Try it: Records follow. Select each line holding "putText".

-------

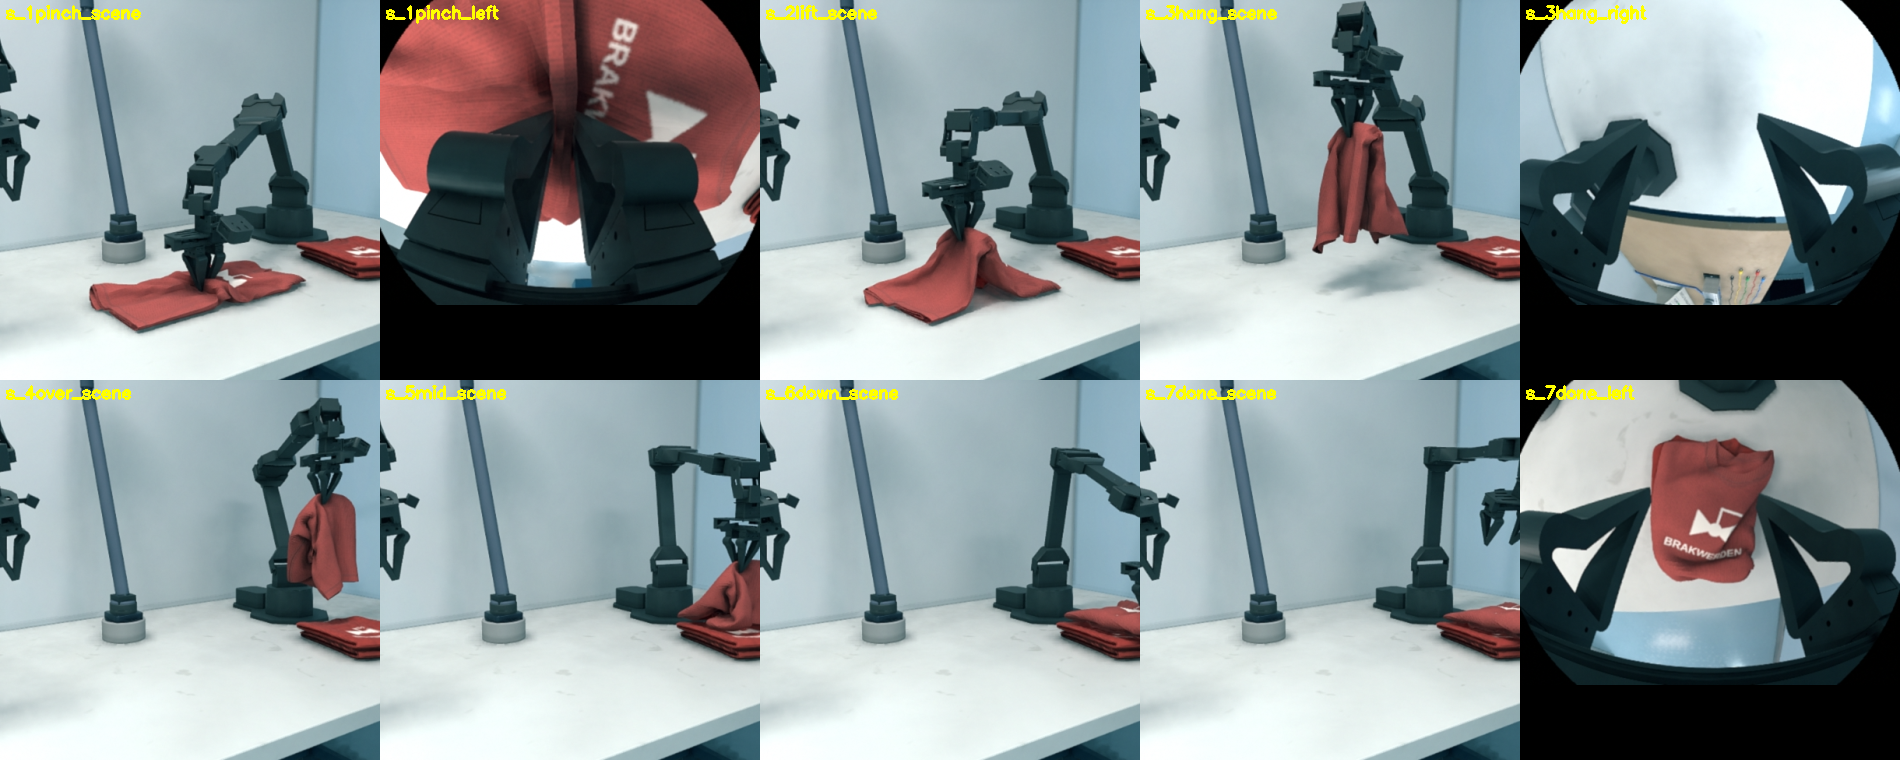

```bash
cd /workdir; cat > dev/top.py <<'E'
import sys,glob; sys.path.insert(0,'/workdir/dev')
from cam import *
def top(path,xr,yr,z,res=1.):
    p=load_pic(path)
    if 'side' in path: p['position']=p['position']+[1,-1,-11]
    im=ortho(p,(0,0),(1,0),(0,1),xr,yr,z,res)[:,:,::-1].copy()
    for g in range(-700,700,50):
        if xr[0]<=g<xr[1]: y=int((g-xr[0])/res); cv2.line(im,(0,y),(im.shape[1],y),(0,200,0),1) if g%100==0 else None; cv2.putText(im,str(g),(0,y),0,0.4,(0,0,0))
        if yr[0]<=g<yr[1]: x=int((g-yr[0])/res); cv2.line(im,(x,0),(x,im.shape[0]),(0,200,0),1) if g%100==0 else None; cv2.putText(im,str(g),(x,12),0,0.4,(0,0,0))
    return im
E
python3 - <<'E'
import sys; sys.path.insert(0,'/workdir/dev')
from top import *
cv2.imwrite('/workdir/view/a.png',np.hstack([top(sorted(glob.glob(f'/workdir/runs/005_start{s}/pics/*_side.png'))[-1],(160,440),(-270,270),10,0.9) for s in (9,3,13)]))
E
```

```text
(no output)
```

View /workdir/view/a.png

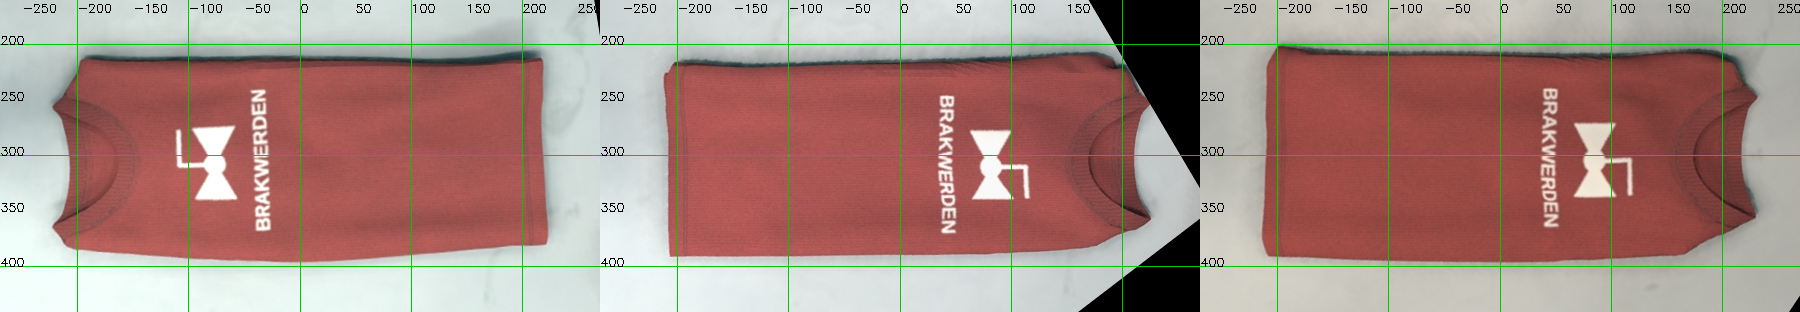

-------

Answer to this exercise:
        if xr[0]<=g<xr[1]: y=int((g-xr[0])/res); cv2.line(im,(0,y),(im.shape[1],y),(0,200,0),1) if g%100==0 else None; cv2.putText(im,str(g),(0,y),0,0.4,(0,0,0))
        if yr[0]<=g<yr[1]: x=int((g-yr[0])/res); cv2.line(im,(x,0),(x,im.shape[0]),(0,200,0),1) if g%100==0 else None; cv2.putText(im,str(g),(x,12),0,0.4,(0,0,0))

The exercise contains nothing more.